440529 Impacts of Relative Permeability on Subsurface CO2 Mineralization and Storage

Friday, November 13, 2015: 10:35 AM
250E (Salt Palace Convention Center)
Brian McPherson1, Vivek Patil2, Nathan Moodie2, Adam Olsen2, Daniel Stout3 and Richard Esser2, (1)Civil Engineering, University of Utah, Salt Lake City, UT, (2)Department of Civil and Environmental Engineering, University of Utah, Salt Lake City, UT, (3)Department of Civil and Environmental Engineering, University of Utah, Salt Lake city, UT

One of the greatest sources of uncertainty associated with forecasting subsurface CO2 storage capacity, and associated trapping mechanisms, is permeability heterogeneity.  And, an often-overlooked source of heterogeneity in permeability is the relative permeability function assumed, and its calibration. A seemingly common approach to relative permeability for CO2 storage simulation analyses, due to lack of information, is to assume a “typical” relative permeability function and assign parameters based on similar rock type and geologic setting. We evaluated how such a nearly-arbitrary approach to assigning relative permeability can impact forecasts of storage capacity, and mineralization trapping in particular. We developed and executed the same simulation model of a porous medium but with four different relative permeability curves (functions), and examined the evolution of gas saturation, calcite precipitation, and for a simulated fault, the fault porosity and fault sealing rate, for these different relative permeability formulations. Assigning one permutation as the “base case” for comparison, gas saturation varied considerably among the four models.  But, substantial differences in predictions of calcite precipitation were even more compelling.

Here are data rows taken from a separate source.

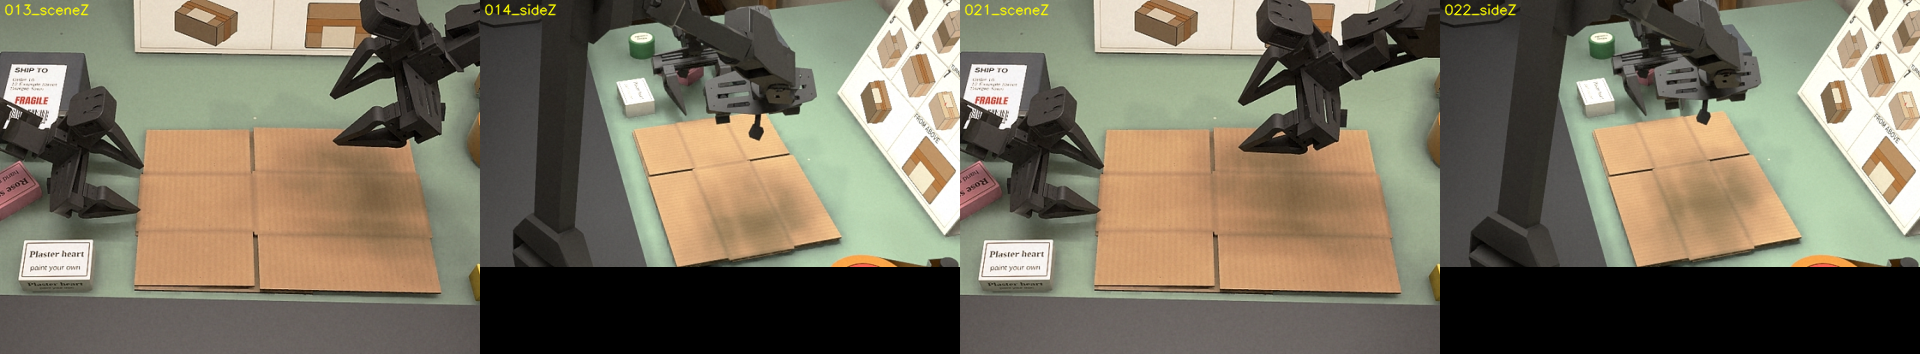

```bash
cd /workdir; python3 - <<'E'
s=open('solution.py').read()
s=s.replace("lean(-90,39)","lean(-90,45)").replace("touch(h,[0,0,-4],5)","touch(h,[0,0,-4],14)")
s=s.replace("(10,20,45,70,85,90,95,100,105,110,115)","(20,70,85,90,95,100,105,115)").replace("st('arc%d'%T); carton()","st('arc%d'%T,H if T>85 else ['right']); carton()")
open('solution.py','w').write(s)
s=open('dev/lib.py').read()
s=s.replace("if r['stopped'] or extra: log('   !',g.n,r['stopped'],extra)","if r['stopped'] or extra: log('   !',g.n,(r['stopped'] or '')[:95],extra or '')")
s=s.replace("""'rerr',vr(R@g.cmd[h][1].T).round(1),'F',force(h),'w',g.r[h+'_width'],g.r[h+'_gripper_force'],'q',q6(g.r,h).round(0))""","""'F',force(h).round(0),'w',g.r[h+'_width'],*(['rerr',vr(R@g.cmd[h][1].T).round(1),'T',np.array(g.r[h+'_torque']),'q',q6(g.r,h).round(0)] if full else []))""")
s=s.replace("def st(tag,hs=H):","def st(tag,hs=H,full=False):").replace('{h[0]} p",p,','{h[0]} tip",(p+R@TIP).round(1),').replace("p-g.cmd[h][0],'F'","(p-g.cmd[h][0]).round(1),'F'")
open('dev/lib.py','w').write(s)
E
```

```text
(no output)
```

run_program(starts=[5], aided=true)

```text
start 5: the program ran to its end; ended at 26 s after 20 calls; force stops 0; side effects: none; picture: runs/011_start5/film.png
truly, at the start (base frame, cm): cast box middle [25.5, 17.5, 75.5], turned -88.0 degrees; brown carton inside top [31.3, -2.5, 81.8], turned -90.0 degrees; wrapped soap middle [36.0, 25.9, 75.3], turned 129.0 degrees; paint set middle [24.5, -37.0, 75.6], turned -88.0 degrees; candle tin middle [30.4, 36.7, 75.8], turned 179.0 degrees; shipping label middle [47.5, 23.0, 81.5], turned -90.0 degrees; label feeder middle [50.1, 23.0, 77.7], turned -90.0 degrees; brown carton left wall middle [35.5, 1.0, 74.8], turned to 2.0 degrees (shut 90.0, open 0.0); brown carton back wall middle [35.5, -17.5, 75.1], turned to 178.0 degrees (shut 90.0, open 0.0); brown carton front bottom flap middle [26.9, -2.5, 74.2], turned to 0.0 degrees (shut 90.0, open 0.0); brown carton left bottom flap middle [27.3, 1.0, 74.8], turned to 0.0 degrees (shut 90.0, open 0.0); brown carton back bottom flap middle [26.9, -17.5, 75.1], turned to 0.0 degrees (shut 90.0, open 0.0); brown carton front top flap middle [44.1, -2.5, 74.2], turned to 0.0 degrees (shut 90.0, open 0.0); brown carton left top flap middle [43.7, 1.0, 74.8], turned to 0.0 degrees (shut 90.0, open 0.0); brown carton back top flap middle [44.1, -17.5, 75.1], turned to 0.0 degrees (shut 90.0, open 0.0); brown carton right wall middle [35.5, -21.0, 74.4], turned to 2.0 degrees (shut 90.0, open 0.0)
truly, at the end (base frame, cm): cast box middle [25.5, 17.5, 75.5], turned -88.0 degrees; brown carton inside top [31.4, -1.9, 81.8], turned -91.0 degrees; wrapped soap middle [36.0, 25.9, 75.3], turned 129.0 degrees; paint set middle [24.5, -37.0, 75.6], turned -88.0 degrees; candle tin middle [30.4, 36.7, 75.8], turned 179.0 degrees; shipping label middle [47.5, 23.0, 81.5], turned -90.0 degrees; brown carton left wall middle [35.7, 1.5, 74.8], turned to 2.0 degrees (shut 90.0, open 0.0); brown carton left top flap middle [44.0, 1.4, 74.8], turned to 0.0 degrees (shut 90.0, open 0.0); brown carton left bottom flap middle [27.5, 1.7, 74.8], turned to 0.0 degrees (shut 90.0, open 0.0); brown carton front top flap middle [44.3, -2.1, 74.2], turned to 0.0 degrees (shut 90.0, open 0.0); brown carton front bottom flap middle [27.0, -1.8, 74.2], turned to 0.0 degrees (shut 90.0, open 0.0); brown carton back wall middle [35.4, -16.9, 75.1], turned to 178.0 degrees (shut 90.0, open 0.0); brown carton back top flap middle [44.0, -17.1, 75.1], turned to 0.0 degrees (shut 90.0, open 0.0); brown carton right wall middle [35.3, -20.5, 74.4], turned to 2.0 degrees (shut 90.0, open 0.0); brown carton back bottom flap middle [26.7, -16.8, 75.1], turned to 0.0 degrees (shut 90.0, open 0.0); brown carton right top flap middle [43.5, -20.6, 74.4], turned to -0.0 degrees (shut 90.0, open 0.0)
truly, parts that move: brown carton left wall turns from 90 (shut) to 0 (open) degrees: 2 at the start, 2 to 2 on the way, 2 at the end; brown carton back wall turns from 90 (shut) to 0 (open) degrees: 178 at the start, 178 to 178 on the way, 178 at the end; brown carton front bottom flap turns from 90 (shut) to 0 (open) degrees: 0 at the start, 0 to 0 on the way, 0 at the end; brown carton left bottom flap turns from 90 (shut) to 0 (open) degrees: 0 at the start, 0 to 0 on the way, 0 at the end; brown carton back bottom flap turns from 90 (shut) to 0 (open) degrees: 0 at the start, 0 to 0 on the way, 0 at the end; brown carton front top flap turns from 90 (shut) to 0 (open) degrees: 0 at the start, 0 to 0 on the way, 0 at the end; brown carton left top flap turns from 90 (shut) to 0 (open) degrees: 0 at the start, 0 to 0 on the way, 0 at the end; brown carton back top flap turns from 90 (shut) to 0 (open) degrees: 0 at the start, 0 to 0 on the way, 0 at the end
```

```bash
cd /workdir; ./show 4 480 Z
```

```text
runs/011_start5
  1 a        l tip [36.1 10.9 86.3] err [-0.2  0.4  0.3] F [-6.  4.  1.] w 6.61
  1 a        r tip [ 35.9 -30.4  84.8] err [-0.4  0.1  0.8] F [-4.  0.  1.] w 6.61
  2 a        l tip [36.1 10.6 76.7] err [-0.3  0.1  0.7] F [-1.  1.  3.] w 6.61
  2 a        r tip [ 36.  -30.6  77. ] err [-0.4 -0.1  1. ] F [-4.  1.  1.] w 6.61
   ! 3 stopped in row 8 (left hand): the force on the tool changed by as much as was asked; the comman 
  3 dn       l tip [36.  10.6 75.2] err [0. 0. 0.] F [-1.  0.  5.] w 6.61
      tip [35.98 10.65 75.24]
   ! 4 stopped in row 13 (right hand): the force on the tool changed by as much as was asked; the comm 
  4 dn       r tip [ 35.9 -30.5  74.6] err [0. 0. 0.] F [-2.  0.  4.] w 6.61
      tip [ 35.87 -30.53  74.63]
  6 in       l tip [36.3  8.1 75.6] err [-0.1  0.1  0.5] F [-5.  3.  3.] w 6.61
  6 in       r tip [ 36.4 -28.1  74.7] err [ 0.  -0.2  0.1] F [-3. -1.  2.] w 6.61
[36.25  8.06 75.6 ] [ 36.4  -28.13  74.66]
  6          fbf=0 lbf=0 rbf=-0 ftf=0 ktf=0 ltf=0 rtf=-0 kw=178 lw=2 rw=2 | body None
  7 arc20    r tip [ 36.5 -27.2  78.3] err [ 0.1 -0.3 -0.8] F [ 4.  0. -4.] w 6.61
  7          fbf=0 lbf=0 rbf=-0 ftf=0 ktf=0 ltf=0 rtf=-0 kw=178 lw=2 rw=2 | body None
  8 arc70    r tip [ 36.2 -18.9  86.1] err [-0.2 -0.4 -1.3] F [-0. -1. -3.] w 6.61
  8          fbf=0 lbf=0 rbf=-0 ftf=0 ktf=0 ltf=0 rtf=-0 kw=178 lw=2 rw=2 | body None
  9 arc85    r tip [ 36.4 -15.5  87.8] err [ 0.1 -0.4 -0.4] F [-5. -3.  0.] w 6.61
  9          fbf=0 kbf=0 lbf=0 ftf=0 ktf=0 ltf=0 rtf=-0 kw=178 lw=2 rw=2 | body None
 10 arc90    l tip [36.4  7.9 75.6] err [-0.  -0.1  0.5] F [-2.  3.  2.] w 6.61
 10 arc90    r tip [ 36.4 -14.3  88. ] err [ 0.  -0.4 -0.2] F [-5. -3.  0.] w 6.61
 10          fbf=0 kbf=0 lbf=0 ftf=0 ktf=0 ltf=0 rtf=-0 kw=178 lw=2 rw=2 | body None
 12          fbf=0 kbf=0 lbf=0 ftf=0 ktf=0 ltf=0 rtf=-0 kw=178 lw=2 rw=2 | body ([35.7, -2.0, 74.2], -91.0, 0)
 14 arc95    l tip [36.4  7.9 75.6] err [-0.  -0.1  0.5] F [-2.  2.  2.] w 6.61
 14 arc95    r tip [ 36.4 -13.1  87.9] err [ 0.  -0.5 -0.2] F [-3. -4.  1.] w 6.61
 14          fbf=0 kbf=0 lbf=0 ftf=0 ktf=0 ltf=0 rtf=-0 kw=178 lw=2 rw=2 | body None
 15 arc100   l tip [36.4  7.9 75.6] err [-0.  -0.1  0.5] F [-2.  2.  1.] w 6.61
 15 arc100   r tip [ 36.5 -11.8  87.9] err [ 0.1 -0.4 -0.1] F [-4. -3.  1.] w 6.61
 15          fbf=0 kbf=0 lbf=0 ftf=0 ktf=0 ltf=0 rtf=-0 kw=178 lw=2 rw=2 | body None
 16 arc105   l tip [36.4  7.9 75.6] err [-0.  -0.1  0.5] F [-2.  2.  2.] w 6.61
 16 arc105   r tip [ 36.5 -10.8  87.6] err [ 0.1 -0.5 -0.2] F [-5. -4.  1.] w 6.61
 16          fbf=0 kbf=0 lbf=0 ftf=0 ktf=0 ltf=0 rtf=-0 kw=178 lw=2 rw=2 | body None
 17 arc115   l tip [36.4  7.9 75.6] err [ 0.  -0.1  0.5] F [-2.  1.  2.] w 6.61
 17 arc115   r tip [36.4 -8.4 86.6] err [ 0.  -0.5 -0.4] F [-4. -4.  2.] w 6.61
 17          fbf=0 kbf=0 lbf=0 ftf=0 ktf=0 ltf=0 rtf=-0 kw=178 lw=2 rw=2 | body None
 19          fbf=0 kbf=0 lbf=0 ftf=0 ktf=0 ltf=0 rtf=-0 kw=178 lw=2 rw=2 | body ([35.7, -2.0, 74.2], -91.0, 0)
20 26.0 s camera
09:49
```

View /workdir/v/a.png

Accordingly, porosity evolution in the base-case model showed a trend where precipitated minerals formed early on and then dissolved in later stages of the simulations. Specifically, a ‘dissolution front’ moved up depth along flow pathways over time. For simulations of a generic fault zone with a marked contrast in porosity and permeability, using different relative permeability assignments also impacted predictions of fault self-sealing rates. At the top of the fault, each formulation predicted different sealing rates. For example, a van Genuchten formulation forecasted fault-sealing at almost twice the rate as a Corey formulation. The upshot of these results is that relative permeability assignment is a critical variable that must be calibrated with care; otherwise, perhaps a simple linear formulation will be just as meaningful as any other.